Many of the most compelling moments in the rest of the movie involve watching Wright's face as Virginia comes to terms with the consequences of the narrative she has committed herself to. She watches Hill's news conference when Clarence refuses to, even though it might help him prepare for his testimony. She listens quietly as her husband suggests that no white man, particularly no Kennedy, would have to respond to allegations like Hill's.

She lets him vent about the pain of discussion of the allegations with her son. And Virginia watches the final vote on Clarence's nomination when he cannot, delivering the good news to him. And though he earns the seat he wanted so badly, the faces of Wright and Pierce are those of people who have achieved the goal of a lifetime, only to find that the terms of their new existence are not what they imagined. Their smiles are fleeting.

Part of what is so powerful between Clarence and Virginia is everything between them that can't be spoken aloud. Virginia doesn't ask her husband what might have passed between him and Hill; they don't talk about what it means that he is black and she is white, that she possesses some of the privilege he rages about being denied; they don't talk about whatever gap might exist between Hill's portrayal of Thomas' sexual braggadocio and appetites and their own intimate life.
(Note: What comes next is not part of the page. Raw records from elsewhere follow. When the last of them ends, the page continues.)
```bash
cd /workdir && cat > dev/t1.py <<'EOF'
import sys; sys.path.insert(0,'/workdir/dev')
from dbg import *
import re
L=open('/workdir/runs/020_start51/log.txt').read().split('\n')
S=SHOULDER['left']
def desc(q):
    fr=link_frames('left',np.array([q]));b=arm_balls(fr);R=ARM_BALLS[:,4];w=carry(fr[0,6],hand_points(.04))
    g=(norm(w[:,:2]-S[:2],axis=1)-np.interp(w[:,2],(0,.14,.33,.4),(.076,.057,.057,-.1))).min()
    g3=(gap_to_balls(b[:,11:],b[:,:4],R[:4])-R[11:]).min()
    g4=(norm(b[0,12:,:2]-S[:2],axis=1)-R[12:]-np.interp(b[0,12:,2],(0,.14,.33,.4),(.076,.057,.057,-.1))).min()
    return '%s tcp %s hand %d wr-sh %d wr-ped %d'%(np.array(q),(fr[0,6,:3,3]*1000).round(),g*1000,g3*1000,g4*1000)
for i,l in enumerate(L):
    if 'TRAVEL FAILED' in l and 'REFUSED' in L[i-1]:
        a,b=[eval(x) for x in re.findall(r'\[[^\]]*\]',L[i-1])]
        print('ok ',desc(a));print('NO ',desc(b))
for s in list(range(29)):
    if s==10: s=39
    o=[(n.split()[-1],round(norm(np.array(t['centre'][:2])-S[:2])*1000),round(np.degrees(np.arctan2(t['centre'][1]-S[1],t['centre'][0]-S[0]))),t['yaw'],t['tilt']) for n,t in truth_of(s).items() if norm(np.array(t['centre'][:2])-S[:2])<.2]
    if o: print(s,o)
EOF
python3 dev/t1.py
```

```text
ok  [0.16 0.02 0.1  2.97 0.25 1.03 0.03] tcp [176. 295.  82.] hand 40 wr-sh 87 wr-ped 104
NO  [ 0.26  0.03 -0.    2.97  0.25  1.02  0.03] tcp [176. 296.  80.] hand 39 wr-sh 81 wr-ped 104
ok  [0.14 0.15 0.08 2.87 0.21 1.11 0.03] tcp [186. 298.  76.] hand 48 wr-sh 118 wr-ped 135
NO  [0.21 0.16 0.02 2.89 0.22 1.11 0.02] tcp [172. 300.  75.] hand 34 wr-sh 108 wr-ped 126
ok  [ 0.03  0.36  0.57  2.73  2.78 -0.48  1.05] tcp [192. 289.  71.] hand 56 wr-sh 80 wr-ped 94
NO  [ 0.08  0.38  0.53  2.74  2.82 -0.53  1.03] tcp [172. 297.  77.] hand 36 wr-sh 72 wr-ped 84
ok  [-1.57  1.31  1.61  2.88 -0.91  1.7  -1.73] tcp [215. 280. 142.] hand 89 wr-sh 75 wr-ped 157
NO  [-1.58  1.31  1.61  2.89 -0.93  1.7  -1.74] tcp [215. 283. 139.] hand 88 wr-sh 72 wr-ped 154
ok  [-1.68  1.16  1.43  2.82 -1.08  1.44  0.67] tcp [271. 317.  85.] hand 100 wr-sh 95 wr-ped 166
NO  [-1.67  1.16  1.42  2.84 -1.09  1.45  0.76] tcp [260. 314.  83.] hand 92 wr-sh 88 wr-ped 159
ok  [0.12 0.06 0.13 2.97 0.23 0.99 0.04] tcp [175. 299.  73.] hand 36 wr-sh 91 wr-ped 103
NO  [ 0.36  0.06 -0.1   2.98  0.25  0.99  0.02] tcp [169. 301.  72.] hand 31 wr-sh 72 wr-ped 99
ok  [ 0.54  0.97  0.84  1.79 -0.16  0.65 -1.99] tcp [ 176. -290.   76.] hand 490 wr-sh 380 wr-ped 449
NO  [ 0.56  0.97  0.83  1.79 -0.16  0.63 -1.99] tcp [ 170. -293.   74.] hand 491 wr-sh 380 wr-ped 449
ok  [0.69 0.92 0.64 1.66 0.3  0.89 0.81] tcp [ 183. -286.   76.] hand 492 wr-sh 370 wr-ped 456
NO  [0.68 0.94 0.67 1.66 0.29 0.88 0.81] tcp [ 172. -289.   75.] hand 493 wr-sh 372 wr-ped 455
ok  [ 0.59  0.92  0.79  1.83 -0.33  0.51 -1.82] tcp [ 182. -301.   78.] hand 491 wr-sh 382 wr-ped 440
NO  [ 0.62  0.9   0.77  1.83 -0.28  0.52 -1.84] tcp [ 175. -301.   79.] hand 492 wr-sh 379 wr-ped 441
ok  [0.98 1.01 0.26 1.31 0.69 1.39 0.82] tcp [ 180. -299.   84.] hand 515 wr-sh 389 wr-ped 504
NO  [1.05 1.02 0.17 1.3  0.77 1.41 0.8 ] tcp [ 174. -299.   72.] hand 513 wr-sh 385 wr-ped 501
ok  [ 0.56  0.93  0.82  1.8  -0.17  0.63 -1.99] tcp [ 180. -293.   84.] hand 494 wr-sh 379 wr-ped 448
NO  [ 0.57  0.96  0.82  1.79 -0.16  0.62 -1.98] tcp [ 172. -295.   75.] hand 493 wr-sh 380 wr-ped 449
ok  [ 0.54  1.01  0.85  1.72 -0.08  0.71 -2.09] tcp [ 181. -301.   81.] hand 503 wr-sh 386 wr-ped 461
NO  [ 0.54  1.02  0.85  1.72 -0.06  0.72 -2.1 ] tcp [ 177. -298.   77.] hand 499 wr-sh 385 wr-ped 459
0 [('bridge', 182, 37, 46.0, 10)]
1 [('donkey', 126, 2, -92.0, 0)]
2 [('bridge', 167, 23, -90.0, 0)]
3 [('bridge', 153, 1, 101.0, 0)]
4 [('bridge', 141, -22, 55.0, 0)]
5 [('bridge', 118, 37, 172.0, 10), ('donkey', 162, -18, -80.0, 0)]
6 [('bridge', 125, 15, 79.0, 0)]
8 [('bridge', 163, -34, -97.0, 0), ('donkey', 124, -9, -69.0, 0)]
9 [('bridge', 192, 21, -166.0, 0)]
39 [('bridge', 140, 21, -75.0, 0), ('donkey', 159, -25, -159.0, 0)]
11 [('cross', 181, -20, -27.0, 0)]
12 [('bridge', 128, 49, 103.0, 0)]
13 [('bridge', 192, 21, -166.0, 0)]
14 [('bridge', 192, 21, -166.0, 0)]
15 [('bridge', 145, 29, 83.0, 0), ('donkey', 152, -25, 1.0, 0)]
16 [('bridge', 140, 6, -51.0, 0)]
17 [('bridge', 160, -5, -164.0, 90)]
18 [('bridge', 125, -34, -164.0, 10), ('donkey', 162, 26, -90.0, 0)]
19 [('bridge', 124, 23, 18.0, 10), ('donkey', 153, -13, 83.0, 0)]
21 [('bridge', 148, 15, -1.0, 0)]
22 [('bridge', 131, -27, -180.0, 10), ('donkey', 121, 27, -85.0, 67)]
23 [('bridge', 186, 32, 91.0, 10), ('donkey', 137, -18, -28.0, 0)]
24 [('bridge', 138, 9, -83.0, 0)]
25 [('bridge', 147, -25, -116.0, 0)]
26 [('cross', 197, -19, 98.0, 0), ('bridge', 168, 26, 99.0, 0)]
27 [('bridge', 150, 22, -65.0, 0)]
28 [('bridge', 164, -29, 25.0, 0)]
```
But they don't really have to. If "Confirmation" is the story of how Hill lost the short-term battle over Clarence Thomas' nomination but helped win the long war for women's equality, it's also the story of how Virginia Thomas entered a particular and inextricable circle of wifely hell.

Calling Hill up almost two decades after the hearings and asking her to apologize for a transgression Virginia Thomas still doesn't seem to be able to name may have been an absurd act. But what else is Thomas supposed to do? Stay with her husband and feel unable to defend him? Leave her marriage and ignite a political firestorm that is no more likely to settle the matter than Clarence Thomas' confirmation did?

Until wives are no longer their husbands' keepers, women like Virginia Thomas and Hillary Clinton will be caught in an impossible bind.